Los sucesos en México han sido demasido mudables, complicados, rápidos y desdichados
para permitir seguirlos a través de la revolución, carecemos, además de documentos
que nos instruyan y que nos permitan un juicio correcto. Por lo que sabemos,
los independientes mexicanos iniciaron su insurrección en septiembre de 1810,
y un año después habían reunido un gobierno en Zitácuaro, designado una junta
nacional bajo los auspicios de Fernando VII, en cuyo nombre se continuaba gobernando.

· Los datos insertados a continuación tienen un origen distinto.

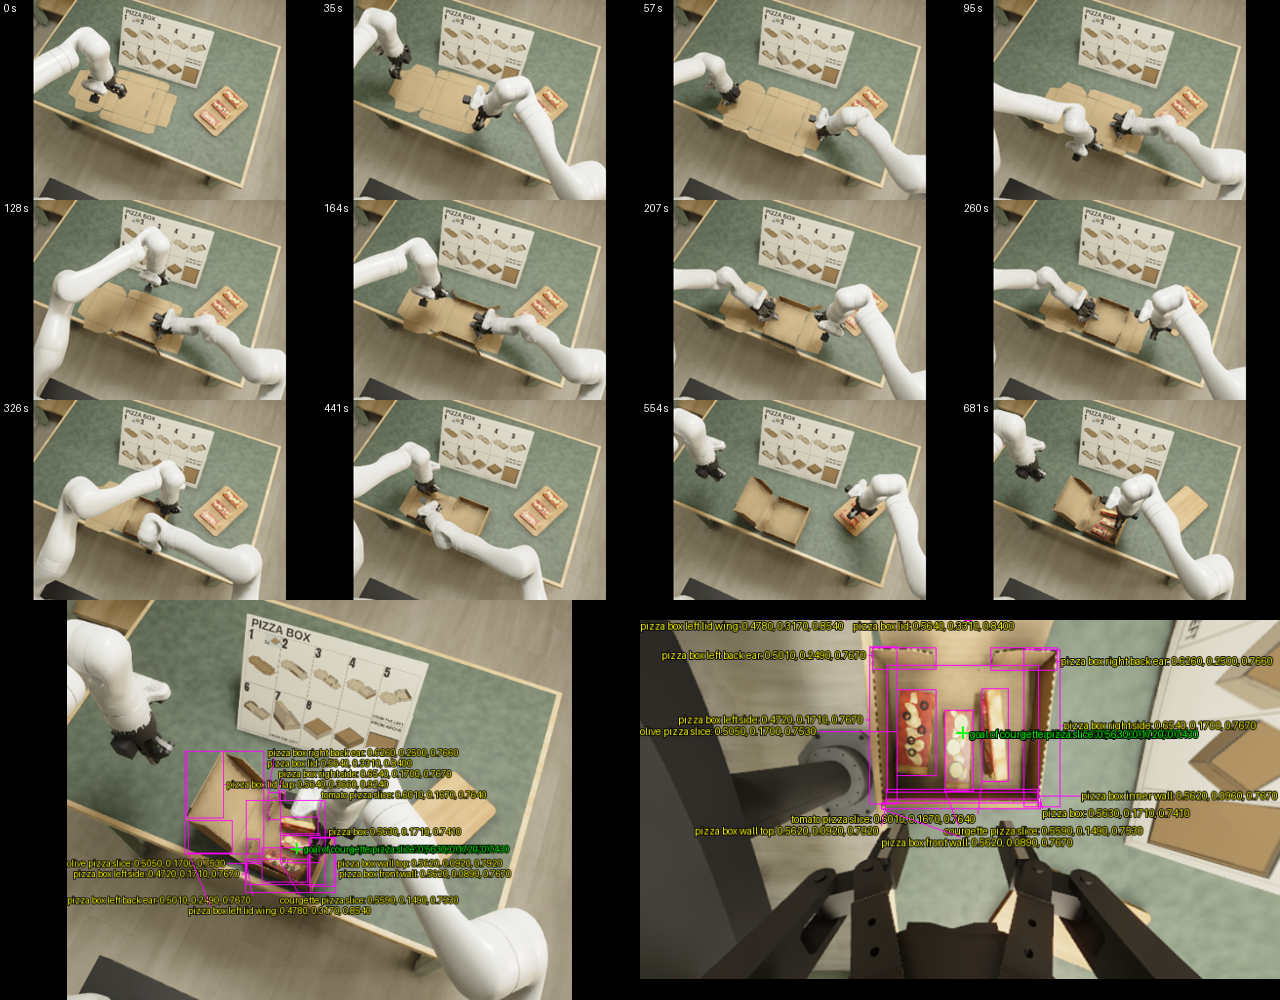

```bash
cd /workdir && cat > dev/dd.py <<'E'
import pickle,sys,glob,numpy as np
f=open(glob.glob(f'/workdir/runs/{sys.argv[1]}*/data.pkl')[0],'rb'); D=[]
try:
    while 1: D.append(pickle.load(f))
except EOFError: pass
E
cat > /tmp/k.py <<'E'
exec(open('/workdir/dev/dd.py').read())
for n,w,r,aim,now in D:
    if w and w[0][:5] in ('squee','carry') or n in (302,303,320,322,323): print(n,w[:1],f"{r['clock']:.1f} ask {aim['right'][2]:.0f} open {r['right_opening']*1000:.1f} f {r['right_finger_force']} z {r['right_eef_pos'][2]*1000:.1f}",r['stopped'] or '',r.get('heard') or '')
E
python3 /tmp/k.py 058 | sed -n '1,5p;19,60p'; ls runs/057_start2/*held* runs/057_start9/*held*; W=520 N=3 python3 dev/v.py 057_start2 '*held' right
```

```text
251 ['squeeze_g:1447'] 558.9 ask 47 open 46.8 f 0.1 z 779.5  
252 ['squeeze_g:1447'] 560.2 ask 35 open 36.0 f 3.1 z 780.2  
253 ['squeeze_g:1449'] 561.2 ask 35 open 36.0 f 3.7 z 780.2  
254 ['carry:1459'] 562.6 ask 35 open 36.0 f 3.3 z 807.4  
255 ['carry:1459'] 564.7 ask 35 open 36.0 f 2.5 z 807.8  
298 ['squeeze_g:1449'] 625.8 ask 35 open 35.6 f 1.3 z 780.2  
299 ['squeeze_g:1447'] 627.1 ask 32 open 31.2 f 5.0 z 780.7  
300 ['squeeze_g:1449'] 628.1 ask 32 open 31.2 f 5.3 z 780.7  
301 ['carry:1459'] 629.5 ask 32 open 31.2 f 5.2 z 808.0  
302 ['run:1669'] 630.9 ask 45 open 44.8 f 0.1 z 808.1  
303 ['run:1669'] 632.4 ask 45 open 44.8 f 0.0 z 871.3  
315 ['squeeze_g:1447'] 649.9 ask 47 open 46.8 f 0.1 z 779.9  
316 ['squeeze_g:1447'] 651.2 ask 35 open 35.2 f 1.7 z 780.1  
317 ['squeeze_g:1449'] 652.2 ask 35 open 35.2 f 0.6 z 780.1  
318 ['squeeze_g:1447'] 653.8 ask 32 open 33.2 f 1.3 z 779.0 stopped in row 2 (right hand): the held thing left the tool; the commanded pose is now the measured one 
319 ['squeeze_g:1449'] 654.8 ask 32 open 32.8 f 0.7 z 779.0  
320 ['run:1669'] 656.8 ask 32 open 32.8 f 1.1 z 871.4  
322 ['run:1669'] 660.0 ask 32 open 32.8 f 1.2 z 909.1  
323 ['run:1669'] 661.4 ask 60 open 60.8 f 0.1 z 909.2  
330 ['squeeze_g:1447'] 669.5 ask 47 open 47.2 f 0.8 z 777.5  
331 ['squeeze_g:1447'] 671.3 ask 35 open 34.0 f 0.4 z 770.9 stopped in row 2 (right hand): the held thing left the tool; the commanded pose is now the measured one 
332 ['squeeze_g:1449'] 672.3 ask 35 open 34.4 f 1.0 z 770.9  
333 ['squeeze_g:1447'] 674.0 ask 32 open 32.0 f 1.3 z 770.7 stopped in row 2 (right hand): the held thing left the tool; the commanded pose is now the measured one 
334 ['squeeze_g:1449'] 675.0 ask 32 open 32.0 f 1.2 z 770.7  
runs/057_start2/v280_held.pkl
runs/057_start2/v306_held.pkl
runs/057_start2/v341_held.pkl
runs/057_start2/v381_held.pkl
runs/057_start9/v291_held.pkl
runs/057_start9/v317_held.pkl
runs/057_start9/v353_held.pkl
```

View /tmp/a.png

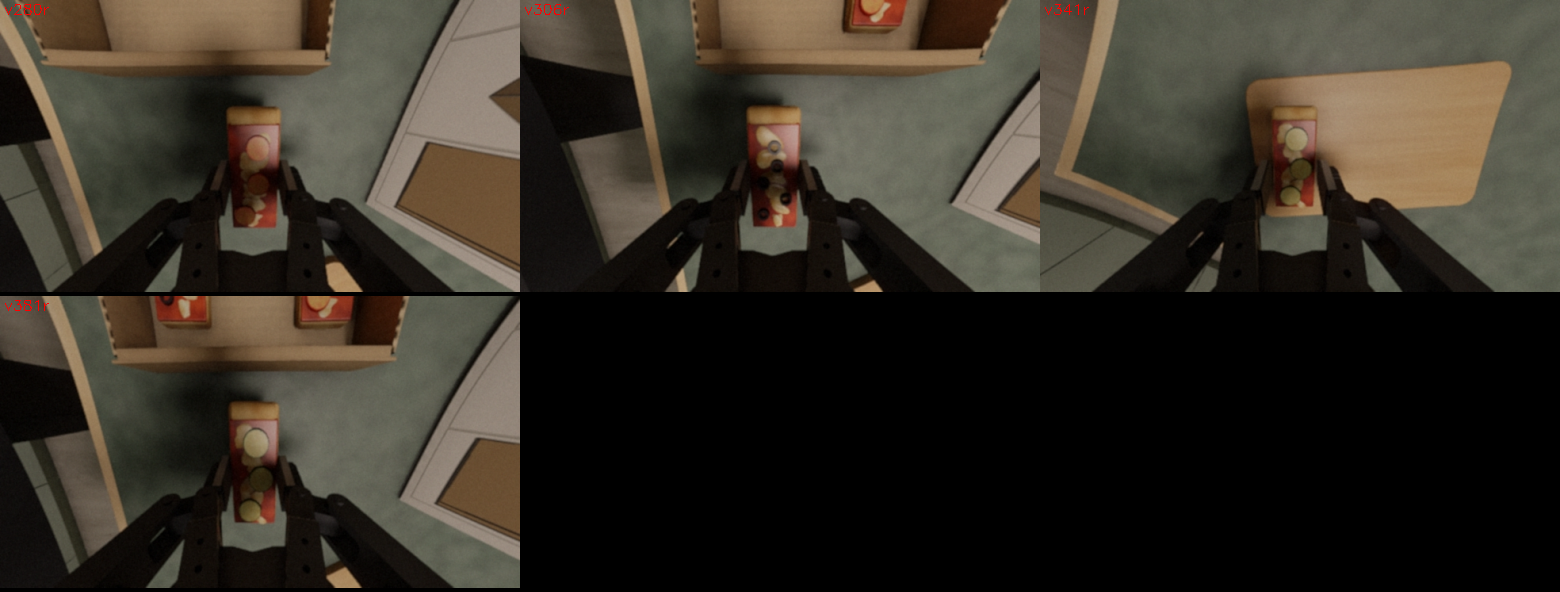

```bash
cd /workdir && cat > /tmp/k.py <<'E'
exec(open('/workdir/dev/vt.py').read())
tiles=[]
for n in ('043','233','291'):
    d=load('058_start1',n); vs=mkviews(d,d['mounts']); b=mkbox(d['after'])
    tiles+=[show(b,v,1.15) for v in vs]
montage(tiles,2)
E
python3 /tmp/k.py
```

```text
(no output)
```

Se observa, pues, un aparente sometimiento al rey y a la constitución de la
monarquía, que se conserva por motivos de conveniencia, pero la Junta nacional,
cuyos miembros son muy pocos, es absoluta en el ejercicio de sus funciones legislativa,
ejecutiva y judicial.8 A
consecuencia de los desastres de la guerra, esta Junta se trasladó a distintos
lugares, y es muy probable que hoy continúe, con las modificaciones surgidas
de la naturaleza de las actuales circunstancias. Nombran algunos al general
Morelos, en tanto hablan otros del celebérrimo Rayón para el puesto de generalísimo
o dictador, que se dice han creado; parece seguro que uno de estos héroes, o
quizás los dos separadamente, ejercen la autoridad suprema en esas latitudes.
En marzo de 1813, desde Zultepec, ese gobierno presentó al virrey un plan para
la guerra y la paz muy sabiamente concebido; en él reclamaba los derechos de
ciudadanía, y respecto a la América, establecía principios de incontrovertible
justeza que a toda costa debían ser respetados a fin de evitar que la guerra
fuese conducida a sangre y fuego, o con carnicerías desconocidas aun entre hermanos
y conciudadanos, la Junta propuso que no fuese más cruel que entre naciones
extranjeras, que los derechos del pueblo y las costumbres de la guerra, inviolables
para las mismas naciones inciviles y salvajes, con mayor razón se respetaran
entre cristianos, súbitos de un mismo soberano y gobernados por las mismas leyes.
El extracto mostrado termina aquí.